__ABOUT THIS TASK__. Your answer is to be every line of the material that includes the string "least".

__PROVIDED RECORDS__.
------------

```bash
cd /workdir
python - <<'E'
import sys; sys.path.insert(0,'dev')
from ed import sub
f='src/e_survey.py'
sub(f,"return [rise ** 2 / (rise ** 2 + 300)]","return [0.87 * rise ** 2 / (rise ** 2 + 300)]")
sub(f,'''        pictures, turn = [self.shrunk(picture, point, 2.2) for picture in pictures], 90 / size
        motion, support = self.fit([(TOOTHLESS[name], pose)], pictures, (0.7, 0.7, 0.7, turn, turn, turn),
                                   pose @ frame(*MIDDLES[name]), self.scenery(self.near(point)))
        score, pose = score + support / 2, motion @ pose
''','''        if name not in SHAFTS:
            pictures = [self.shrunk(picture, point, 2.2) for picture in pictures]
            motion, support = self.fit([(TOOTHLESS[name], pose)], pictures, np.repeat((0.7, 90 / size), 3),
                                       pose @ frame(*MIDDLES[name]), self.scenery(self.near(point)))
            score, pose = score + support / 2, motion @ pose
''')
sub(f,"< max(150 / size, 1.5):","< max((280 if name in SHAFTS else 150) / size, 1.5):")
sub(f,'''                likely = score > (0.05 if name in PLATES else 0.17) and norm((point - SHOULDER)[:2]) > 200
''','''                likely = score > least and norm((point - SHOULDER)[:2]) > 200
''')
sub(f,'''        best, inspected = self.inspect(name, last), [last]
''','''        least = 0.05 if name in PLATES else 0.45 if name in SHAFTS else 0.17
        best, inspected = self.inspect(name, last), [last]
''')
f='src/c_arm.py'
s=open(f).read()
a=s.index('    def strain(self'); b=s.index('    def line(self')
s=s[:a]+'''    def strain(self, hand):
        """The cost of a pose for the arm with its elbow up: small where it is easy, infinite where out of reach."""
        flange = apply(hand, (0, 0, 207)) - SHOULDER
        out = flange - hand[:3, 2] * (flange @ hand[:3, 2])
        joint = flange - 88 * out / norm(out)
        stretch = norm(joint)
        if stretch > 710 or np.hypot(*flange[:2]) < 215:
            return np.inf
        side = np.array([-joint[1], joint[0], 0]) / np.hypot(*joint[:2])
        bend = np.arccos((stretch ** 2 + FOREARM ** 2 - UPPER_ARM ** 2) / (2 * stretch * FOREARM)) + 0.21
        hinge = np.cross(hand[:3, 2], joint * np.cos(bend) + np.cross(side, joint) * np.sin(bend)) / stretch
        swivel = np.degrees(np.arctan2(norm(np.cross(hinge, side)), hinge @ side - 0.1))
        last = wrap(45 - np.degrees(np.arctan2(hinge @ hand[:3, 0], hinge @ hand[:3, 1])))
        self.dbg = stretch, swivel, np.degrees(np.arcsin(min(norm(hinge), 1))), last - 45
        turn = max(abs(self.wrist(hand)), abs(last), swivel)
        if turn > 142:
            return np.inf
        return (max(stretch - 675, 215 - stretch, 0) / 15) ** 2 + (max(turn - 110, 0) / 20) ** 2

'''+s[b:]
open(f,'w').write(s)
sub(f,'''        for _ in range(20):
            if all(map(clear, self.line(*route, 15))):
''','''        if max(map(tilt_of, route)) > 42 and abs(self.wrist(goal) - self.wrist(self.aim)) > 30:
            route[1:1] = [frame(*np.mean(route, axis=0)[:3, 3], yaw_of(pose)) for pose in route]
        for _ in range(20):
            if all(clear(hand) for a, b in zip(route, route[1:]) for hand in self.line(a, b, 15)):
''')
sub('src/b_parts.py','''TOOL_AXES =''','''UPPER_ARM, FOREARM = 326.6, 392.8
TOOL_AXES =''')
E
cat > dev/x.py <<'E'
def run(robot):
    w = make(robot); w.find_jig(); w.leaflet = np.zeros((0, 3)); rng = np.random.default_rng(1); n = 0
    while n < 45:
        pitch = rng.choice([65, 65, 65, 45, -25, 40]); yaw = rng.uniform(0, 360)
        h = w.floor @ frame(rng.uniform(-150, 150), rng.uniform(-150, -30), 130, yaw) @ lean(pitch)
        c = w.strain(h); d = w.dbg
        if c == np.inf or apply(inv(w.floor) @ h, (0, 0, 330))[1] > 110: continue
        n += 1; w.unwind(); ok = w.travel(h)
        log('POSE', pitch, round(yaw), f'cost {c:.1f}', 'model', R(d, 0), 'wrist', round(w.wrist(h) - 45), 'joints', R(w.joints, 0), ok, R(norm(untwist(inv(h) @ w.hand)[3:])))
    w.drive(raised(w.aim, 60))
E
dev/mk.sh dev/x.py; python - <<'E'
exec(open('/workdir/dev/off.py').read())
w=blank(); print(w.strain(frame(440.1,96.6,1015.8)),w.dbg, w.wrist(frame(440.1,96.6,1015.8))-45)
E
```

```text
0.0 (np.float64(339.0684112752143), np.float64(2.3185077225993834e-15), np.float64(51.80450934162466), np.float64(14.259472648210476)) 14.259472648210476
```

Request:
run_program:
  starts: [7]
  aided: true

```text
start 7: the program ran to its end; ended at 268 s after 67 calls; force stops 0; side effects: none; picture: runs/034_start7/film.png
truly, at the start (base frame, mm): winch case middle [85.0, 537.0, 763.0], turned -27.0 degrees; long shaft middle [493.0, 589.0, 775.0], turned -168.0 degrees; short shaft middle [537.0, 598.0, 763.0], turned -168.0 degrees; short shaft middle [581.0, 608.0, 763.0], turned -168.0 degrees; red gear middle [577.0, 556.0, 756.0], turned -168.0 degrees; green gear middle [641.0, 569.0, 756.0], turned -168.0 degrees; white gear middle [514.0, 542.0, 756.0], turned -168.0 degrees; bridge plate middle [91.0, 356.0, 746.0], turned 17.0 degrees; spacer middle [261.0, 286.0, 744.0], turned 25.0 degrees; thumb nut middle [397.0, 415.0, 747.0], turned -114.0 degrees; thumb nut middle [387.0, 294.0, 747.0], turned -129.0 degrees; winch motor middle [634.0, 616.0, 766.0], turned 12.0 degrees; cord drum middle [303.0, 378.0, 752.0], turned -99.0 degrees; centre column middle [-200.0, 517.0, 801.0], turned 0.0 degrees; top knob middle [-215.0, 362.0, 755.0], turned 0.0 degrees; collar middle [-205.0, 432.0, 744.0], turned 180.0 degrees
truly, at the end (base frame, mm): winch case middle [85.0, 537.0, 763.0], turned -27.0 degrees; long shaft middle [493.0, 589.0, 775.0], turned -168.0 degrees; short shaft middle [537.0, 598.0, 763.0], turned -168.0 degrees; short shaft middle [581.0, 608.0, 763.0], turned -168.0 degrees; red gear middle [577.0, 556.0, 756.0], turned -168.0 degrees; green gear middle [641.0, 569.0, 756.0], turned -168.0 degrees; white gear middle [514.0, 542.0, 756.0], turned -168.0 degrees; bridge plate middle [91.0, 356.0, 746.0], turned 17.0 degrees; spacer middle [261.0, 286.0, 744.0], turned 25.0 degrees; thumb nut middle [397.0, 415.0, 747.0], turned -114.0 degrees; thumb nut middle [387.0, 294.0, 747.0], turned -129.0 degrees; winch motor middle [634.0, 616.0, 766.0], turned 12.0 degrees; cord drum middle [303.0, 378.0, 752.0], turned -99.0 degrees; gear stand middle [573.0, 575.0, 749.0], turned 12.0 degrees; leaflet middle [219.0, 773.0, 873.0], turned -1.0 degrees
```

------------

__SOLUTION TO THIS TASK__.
''','''                likely = score > least and norm((point - SHOULDER)[:2]) > 200
''','''        least = 0.05 if name in PLATES else 0.45 if name in SHAFTS else 0.17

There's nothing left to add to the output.